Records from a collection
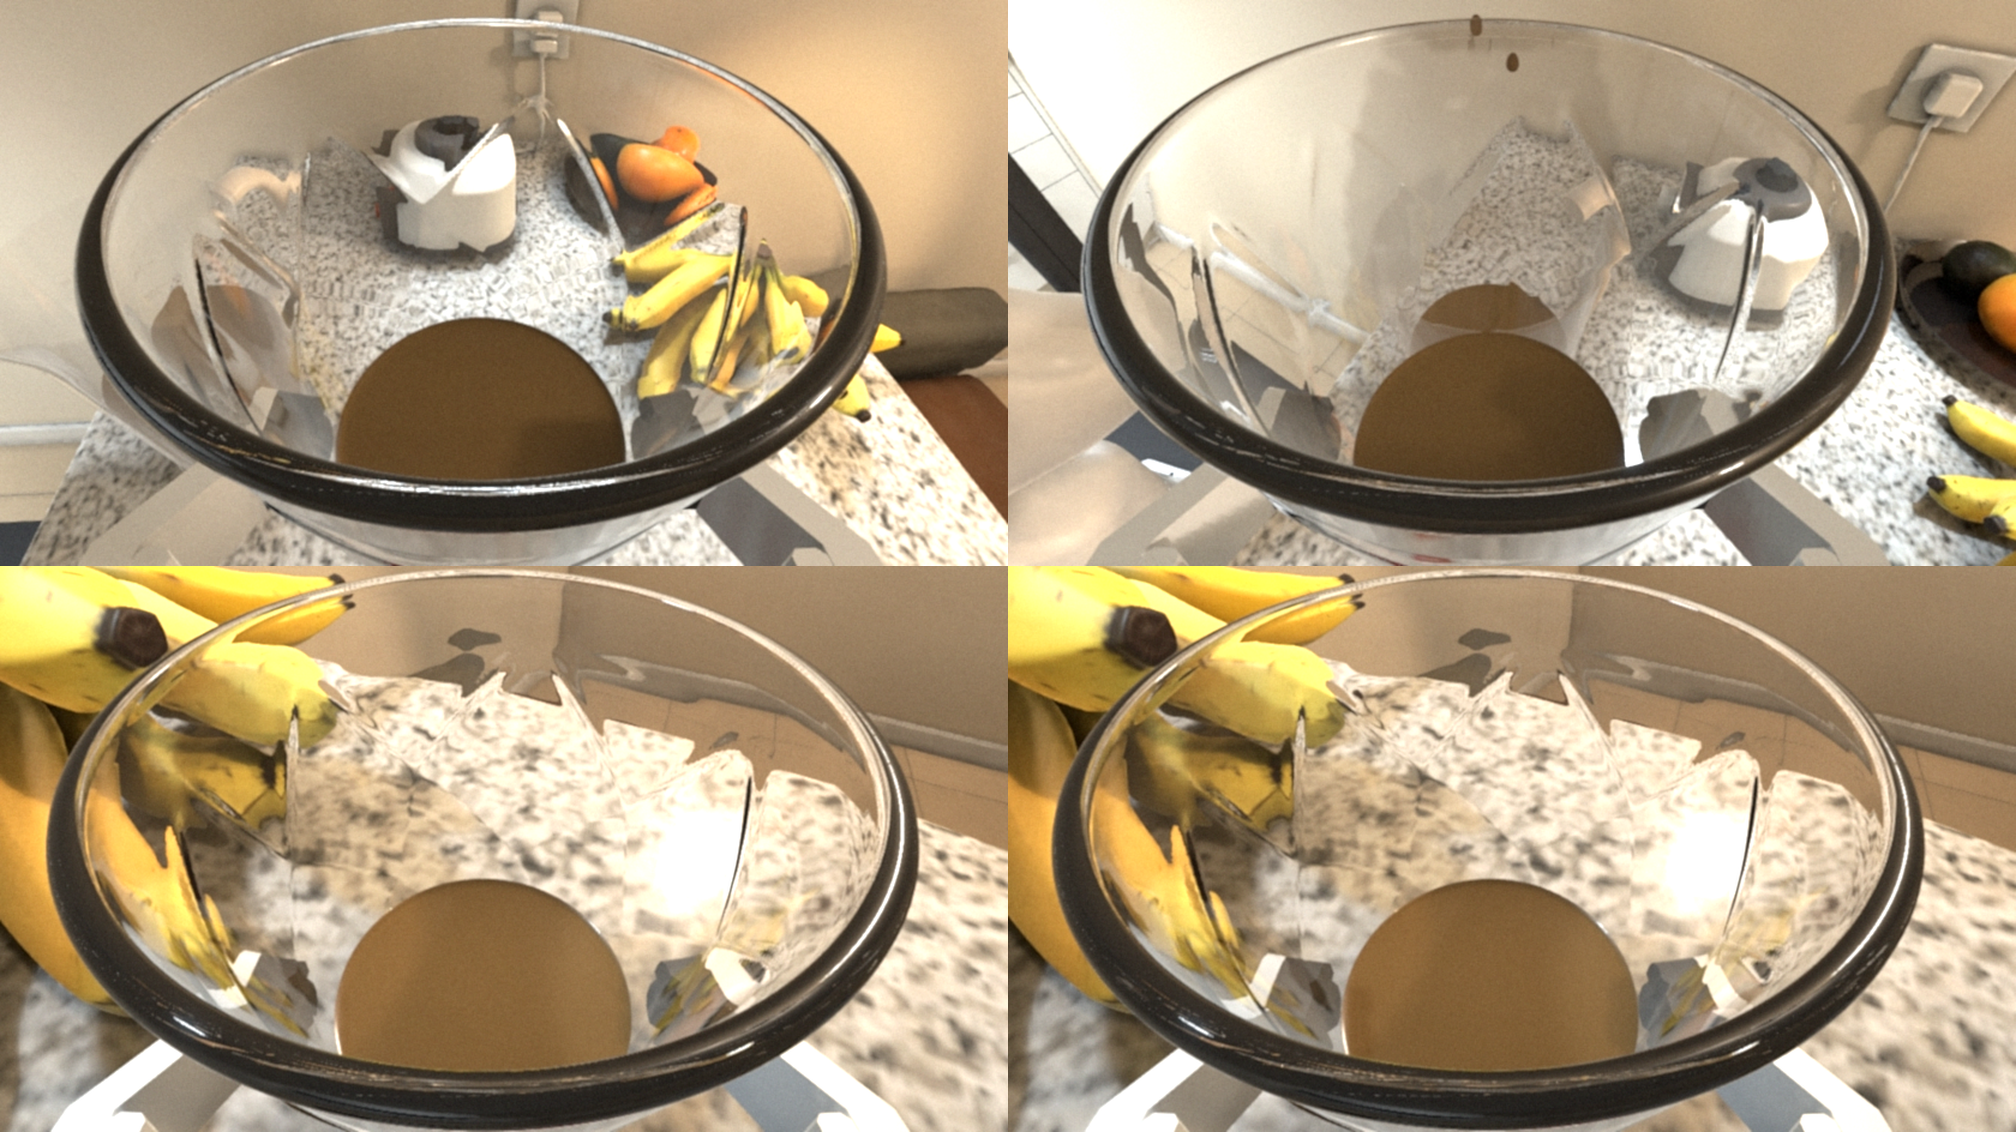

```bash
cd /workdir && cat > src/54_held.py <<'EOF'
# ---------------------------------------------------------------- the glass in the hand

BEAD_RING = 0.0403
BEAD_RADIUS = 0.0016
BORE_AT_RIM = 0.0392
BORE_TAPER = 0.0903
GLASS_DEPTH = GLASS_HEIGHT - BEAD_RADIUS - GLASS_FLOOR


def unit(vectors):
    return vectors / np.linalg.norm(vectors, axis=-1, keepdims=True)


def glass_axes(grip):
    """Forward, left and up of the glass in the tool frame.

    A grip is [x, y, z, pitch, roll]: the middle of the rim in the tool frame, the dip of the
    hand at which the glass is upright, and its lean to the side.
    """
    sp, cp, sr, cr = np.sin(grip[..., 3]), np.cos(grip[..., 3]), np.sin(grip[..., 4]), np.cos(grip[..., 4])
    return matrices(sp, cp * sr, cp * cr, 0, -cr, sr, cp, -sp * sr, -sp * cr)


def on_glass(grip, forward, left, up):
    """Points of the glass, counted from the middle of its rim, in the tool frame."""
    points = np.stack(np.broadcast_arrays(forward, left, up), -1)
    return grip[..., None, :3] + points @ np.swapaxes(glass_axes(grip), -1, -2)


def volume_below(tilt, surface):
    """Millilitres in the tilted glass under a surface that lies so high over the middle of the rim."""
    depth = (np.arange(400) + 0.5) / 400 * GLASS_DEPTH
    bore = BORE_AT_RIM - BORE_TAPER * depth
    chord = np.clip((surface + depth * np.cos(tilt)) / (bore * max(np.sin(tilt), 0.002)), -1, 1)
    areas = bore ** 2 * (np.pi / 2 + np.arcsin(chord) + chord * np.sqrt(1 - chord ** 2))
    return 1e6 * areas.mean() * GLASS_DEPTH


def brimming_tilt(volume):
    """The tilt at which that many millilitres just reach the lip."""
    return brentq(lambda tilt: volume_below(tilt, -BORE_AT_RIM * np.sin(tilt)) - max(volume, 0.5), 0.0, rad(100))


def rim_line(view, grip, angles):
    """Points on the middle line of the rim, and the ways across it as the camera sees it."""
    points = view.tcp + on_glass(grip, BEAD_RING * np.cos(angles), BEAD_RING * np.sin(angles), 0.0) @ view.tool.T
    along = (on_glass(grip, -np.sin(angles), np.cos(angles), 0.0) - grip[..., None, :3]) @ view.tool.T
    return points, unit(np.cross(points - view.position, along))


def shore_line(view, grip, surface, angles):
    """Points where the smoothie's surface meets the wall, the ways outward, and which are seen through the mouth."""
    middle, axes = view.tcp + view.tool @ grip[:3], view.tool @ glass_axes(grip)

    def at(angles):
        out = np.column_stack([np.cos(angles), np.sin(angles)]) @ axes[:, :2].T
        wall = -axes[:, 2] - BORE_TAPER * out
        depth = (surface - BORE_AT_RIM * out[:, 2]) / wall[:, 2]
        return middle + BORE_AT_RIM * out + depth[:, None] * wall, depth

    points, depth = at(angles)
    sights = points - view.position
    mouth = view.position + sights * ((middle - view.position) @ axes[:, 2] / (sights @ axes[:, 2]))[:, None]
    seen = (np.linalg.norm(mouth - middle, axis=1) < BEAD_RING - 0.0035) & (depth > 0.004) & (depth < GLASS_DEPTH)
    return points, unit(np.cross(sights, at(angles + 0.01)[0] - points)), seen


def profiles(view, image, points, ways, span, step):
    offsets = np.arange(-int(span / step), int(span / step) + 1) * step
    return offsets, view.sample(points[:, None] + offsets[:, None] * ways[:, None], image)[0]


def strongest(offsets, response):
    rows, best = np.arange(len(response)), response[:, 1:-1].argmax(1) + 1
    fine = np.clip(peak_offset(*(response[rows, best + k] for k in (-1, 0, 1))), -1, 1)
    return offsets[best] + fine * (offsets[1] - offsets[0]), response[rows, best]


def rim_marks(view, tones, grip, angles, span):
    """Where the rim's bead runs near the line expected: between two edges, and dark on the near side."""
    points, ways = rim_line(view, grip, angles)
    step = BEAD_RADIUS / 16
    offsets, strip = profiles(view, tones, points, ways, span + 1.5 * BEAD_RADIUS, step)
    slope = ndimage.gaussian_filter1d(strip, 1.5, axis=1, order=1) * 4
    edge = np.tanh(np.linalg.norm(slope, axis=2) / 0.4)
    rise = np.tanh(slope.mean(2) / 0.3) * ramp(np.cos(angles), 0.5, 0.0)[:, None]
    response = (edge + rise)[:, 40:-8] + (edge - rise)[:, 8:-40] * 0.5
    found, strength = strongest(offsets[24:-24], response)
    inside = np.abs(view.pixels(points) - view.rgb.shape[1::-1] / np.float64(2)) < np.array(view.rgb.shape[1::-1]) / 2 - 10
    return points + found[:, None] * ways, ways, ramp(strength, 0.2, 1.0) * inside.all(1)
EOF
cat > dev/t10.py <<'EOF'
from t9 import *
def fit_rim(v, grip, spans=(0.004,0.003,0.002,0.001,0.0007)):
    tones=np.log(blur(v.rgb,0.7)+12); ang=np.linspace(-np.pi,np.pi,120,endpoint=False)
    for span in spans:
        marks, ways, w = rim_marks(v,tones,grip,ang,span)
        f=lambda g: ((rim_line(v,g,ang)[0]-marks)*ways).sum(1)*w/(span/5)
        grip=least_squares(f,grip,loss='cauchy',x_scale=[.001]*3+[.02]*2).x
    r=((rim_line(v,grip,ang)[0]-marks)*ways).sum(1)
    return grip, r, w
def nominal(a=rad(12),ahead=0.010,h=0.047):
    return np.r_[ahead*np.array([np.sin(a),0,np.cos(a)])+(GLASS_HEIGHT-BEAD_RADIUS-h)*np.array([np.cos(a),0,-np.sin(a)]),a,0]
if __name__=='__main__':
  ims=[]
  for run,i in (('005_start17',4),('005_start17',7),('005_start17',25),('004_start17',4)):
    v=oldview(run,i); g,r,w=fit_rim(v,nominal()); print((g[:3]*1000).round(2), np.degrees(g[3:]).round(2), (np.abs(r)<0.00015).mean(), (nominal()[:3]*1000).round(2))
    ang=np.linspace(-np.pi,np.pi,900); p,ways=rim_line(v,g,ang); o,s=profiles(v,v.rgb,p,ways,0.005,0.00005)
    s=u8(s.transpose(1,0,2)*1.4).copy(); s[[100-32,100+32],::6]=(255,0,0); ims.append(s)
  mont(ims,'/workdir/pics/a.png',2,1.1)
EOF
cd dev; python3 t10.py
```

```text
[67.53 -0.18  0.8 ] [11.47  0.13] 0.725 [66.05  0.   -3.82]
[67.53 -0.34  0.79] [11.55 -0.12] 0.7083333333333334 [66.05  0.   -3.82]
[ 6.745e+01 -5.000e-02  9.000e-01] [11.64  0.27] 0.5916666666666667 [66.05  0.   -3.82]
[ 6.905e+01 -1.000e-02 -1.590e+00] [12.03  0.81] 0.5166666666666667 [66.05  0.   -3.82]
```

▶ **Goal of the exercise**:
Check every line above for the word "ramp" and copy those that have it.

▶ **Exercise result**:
    rise = np.tanh(slope.mean(2) / 0.3) * ramp(np.cos(angles), 0.5, 0.0)[:, None]
    return points + found[:, None] * ways, ways, ramp(strength, 0.2, 1.0) * inside.all(1)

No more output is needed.